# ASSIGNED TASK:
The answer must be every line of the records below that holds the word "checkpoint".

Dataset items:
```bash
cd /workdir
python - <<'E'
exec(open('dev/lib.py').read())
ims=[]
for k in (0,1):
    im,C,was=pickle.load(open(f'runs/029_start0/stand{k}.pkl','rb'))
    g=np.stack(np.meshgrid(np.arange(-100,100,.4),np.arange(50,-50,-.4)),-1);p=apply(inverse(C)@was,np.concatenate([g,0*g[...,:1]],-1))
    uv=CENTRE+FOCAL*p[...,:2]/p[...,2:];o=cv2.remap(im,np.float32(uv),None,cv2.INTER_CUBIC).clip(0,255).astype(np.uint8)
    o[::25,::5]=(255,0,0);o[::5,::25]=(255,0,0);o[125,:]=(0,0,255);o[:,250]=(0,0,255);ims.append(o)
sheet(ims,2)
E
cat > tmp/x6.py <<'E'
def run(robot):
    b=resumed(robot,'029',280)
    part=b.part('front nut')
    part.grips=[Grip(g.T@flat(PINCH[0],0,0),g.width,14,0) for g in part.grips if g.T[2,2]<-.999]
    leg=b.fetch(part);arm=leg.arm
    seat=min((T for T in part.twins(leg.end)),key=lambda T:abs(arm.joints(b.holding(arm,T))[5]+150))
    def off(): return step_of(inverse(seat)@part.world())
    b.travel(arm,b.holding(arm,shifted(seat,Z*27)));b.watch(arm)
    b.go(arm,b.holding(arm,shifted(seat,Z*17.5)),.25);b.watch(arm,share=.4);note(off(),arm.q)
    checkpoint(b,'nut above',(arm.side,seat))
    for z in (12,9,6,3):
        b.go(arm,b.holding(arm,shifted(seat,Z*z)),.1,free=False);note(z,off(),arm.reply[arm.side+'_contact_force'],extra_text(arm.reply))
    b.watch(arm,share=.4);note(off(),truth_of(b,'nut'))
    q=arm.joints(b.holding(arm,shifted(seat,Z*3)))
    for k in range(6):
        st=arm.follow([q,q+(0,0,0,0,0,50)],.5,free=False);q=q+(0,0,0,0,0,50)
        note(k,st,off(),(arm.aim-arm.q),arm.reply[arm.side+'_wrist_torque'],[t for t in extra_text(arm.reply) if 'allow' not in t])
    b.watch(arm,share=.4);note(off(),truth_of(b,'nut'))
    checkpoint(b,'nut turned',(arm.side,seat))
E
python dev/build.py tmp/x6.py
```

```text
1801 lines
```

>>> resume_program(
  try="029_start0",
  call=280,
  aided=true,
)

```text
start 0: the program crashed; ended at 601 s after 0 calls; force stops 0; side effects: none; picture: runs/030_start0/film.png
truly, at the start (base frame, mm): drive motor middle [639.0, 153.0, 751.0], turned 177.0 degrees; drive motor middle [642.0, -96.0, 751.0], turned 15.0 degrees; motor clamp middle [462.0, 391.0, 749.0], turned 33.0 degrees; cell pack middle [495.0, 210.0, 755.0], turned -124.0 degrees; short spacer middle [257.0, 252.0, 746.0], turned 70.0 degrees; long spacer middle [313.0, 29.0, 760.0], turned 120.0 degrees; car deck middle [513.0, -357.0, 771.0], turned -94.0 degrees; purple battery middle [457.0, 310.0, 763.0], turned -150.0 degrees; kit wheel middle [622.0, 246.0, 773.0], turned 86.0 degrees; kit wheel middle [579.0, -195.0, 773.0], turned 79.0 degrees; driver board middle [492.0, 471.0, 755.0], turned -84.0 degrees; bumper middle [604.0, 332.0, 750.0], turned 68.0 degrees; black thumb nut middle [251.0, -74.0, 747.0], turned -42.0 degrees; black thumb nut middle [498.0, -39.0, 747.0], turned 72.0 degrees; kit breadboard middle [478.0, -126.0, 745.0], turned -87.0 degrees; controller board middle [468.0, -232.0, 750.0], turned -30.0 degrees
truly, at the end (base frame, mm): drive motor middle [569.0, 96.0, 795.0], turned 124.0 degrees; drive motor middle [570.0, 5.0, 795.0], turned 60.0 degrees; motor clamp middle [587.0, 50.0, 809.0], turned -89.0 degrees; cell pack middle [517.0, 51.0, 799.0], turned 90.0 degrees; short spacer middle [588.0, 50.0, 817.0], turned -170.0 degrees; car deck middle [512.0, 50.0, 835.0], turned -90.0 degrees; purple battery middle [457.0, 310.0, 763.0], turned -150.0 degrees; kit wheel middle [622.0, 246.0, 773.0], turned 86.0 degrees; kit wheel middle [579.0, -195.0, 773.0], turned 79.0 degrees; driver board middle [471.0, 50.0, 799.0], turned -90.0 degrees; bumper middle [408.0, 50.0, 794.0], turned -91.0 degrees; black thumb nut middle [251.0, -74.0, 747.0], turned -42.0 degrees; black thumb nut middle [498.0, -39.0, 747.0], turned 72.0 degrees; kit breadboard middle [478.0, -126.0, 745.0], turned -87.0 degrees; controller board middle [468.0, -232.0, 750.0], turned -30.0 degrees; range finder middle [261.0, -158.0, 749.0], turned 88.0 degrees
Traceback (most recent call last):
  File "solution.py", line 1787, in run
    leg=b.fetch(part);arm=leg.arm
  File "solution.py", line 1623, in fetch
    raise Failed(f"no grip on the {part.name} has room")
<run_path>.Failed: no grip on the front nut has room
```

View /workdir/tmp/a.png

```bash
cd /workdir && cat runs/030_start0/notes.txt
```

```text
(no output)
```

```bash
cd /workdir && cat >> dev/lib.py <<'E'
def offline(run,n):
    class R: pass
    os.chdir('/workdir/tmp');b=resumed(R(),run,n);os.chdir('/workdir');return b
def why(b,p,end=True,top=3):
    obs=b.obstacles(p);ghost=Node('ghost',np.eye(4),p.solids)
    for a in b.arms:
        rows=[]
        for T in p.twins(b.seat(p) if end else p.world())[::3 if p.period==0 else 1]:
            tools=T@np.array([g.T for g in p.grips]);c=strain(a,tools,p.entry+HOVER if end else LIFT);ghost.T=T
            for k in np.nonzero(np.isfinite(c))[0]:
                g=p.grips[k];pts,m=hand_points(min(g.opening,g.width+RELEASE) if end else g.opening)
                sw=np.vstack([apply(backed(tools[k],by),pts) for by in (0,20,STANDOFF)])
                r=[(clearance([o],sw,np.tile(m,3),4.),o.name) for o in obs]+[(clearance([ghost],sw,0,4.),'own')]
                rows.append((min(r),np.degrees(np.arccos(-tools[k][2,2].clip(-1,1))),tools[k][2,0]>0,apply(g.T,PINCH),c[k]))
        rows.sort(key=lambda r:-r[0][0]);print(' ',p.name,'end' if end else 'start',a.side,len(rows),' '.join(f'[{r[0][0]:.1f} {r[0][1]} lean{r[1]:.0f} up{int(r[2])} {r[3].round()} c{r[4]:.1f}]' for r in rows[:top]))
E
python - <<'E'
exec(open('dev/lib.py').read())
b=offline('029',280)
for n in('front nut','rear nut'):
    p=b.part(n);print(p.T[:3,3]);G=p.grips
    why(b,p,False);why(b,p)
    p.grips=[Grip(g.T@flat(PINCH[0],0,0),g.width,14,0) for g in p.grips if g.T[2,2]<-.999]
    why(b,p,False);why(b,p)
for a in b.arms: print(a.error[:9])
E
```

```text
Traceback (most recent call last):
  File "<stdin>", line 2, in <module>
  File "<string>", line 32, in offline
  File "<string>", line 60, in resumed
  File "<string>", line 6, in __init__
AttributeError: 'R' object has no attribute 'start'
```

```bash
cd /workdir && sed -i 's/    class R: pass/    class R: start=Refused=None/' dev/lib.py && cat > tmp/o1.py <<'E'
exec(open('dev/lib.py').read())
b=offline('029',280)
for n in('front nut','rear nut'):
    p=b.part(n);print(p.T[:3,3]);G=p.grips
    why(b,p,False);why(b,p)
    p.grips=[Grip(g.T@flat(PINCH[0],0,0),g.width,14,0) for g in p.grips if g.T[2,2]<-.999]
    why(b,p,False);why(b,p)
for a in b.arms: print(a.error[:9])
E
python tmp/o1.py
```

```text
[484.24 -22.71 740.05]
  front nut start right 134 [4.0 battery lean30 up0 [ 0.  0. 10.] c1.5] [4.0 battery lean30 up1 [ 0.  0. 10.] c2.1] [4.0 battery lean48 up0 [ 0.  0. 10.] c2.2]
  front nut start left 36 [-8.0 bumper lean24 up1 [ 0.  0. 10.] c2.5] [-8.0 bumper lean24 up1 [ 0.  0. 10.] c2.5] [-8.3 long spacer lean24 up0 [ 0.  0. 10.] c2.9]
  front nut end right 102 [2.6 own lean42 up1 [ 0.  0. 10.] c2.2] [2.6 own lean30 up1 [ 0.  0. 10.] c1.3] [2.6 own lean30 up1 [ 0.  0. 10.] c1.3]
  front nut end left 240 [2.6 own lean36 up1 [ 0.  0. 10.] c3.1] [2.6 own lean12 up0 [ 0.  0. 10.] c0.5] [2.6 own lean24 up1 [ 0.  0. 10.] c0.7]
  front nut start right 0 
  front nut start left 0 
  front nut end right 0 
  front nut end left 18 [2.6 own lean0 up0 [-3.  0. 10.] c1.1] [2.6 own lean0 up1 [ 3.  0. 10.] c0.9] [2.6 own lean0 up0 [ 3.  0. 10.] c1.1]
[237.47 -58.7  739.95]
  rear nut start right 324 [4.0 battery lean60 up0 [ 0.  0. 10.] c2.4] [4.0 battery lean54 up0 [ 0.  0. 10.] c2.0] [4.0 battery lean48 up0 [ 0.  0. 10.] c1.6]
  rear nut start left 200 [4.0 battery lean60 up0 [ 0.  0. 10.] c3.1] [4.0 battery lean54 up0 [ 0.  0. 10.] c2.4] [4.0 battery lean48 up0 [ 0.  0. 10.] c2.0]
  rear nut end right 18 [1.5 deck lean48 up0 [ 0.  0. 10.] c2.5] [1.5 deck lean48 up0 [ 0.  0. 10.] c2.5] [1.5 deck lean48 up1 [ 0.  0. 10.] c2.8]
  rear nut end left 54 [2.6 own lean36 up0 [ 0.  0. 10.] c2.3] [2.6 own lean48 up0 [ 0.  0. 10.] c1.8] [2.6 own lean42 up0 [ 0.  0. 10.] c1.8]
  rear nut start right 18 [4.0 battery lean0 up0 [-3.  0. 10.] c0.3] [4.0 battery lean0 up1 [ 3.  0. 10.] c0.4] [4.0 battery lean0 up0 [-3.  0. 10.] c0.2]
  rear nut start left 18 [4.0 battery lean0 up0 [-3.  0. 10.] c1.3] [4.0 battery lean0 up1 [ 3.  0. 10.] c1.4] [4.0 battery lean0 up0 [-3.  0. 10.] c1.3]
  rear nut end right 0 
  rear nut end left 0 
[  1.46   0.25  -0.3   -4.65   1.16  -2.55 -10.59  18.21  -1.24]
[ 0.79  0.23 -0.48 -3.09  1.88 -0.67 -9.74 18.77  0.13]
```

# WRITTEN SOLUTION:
    checkpoint(b,'nut above',(arm.side,seat))
    checkpoint(b,'nut turned',(arm.side,seat))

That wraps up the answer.